Methods: : TLR4 mutant and wild type BALB/cJ mice were infected with HSV-1 via anterior chamber (AC) inoculation. At different times p.i., mice were sacrificed, the uninoculated contralateral eye was enucleated, and immunohistochemistry and qPCR array for immune response genes were performed. Cultured RPE cells isolated from TLR4 mutant and wild type mice were infected with HSV-1.

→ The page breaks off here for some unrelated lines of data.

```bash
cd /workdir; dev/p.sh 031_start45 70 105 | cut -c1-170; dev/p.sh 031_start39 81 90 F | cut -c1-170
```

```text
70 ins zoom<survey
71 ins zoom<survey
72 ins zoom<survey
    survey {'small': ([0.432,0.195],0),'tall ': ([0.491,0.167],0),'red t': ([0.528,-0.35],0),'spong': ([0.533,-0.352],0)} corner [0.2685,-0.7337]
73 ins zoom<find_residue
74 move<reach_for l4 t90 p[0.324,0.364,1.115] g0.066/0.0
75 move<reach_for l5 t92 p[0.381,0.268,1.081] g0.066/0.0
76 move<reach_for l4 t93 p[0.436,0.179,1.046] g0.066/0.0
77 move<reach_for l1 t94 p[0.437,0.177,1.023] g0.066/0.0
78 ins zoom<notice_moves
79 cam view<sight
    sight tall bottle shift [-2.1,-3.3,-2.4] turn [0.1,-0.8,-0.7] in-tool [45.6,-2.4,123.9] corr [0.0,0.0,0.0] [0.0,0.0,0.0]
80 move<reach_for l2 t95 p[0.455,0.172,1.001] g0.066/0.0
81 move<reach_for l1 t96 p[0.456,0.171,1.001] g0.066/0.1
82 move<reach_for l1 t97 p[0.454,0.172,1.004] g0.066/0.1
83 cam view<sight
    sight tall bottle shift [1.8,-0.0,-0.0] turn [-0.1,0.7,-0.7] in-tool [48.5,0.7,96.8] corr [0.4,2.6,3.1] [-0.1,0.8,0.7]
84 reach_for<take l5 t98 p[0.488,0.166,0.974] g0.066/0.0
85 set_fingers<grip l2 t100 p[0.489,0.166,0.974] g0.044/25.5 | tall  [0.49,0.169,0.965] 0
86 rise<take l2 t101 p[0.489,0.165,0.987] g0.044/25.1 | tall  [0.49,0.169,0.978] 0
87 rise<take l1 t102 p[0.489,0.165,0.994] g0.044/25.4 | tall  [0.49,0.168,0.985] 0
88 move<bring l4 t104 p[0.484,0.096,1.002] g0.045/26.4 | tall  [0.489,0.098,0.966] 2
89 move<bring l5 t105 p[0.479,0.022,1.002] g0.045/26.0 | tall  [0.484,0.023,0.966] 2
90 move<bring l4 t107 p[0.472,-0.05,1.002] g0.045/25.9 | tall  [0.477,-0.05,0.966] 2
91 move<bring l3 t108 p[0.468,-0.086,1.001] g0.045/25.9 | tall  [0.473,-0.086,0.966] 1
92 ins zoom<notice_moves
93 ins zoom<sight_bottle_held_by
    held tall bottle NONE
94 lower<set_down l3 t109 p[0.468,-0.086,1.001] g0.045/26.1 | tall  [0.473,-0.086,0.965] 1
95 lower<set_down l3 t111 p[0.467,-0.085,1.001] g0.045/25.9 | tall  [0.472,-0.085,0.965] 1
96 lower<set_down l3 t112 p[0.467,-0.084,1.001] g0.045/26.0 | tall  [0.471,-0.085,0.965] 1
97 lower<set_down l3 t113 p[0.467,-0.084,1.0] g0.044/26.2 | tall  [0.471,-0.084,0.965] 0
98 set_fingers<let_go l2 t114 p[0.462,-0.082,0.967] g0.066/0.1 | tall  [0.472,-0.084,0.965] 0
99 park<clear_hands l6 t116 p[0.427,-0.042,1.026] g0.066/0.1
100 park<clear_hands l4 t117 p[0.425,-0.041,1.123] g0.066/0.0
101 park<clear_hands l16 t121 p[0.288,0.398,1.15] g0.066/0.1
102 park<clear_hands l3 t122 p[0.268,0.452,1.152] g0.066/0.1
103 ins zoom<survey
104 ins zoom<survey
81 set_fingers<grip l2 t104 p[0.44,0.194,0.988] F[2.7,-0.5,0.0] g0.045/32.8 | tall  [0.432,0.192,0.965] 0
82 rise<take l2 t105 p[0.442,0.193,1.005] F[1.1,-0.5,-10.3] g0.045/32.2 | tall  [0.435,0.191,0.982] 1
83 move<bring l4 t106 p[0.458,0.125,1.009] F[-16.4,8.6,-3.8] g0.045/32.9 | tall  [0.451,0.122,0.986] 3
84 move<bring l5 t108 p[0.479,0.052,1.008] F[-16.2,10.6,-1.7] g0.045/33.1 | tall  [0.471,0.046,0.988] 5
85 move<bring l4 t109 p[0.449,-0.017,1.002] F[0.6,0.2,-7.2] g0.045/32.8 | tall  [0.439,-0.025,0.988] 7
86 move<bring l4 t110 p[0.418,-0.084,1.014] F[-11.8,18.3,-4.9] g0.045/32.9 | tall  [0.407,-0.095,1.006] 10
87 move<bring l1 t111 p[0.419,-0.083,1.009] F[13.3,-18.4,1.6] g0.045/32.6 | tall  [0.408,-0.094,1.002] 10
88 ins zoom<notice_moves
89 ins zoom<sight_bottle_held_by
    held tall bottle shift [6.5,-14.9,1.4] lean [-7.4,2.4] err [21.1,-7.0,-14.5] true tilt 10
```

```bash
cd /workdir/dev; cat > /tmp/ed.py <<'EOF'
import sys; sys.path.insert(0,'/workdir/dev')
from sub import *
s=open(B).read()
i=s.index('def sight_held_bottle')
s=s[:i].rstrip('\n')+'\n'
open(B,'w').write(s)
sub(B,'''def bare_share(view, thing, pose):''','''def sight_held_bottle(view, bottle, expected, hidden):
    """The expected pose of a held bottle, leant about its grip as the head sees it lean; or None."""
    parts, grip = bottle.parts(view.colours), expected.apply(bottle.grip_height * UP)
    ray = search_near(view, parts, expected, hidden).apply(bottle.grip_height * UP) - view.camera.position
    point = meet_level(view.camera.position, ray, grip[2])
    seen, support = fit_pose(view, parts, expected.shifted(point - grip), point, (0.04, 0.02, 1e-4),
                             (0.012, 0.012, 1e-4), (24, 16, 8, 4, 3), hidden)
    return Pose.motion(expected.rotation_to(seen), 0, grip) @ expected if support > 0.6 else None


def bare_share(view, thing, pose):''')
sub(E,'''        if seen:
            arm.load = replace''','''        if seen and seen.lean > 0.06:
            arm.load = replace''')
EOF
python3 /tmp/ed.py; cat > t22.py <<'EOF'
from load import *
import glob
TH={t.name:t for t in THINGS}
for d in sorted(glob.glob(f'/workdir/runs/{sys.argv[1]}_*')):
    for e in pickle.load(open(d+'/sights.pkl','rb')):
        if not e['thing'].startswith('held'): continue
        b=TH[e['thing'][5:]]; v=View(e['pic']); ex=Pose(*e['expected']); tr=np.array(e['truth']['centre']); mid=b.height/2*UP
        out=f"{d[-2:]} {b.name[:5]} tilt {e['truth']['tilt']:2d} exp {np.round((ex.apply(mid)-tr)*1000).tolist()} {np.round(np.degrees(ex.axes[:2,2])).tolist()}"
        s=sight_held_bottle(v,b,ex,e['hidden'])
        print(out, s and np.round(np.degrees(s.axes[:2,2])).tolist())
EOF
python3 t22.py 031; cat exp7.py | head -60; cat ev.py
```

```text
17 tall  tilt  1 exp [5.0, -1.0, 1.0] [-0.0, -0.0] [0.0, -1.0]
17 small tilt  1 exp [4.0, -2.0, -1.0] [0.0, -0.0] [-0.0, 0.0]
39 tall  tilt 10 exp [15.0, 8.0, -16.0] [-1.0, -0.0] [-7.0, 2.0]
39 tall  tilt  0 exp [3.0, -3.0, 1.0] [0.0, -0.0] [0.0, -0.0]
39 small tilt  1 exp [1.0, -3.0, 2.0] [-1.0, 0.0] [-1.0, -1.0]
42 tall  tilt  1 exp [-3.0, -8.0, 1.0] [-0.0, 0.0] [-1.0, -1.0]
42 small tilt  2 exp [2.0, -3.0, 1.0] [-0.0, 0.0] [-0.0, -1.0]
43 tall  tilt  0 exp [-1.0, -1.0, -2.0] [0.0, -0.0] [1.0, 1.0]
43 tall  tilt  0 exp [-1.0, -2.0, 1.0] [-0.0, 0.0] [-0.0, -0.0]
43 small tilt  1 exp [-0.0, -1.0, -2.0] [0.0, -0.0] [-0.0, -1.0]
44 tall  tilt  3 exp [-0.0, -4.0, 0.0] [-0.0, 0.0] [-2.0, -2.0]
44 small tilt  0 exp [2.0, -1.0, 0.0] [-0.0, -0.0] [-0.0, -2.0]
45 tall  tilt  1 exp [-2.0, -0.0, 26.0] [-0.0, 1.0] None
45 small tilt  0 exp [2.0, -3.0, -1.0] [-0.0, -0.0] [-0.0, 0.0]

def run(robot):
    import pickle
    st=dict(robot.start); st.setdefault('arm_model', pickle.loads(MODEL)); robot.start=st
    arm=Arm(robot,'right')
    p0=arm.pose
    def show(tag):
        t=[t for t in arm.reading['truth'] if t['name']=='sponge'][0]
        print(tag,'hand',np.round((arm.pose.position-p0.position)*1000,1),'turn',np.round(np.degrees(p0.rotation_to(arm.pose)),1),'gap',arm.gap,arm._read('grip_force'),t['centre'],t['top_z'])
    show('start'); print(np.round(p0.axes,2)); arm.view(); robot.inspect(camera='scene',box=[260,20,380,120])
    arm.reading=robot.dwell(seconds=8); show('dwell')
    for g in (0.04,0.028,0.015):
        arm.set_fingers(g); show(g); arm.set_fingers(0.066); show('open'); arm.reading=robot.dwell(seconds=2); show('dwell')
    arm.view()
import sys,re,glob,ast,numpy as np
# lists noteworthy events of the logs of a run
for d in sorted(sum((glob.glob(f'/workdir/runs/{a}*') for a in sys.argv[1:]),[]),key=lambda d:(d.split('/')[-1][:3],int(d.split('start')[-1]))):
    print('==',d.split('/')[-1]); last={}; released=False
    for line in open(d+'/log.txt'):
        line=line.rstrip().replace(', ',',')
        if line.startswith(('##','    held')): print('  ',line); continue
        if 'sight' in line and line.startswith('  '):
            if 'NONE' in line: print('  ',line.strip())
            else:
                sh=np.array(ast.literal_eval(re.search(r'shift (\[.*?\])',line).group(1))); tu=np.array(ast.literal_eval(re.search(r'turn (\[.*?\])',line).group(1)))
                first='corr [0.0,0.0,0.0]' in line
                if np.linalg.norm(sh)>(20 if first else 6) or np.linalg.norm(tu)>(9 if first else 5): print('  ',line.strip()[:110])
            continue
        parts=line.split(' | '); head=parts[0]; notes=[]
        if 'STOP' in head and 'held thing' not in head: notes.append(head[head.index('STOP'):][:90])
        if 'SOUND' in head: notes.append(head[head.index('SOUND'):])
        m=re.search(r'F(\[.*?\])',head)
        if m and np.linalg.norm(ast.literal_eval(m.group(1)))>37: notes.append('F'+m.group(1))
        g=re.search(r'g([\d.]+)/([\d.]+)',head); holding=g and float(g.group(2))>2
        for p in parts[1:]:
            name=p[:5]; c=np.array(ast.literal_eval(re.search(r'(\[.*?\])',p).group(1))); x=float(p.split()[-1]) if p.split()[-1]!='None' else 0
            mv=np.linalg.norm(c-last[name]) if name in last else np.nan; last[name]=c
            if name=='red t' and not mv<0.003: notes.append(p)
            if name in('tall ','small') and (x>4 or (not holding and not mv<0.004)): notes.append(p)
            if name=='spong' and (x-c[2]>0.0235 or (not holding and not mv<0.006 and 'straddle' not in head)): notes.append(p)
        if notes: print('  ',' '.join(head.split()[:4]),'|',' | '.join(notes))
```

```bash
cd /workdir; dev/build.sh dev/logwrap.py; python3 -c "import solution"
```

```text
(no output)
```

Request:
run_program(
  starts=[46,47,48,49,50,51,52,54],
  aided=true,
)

Results: : The incidence of ARN in the uninoculated contralateral eye was significantly reduced in HSV-1 infected TLR4 mutant mice (1/6) compared with that in control mice (5/6). Quantitative PCR array analysis of the contralateral eye of TLR4 mutant mice at day 9 p.i. showed that 14 of 384 immunologically related genes were upregulated and 85 of 384 genes were down regulated compared with the wild type control mice. IL6, L-selectin, CCL11, complement 3, IFNalpha 2, 14 and calpastatin were among the14 upregulated genes. Following HSV-1 infection of cultured RPE cells, IL6 mRNA was upregulated in cells from TLR4 mutant mice compared with cells from control mice. TLR8, TNF-alpha induced protein 6, some members of the TNF ligand superfamily, Interleukin family, CXCL, CCL, IFNalpha 9 and B, phospholipase A2 were among the down regulated genes.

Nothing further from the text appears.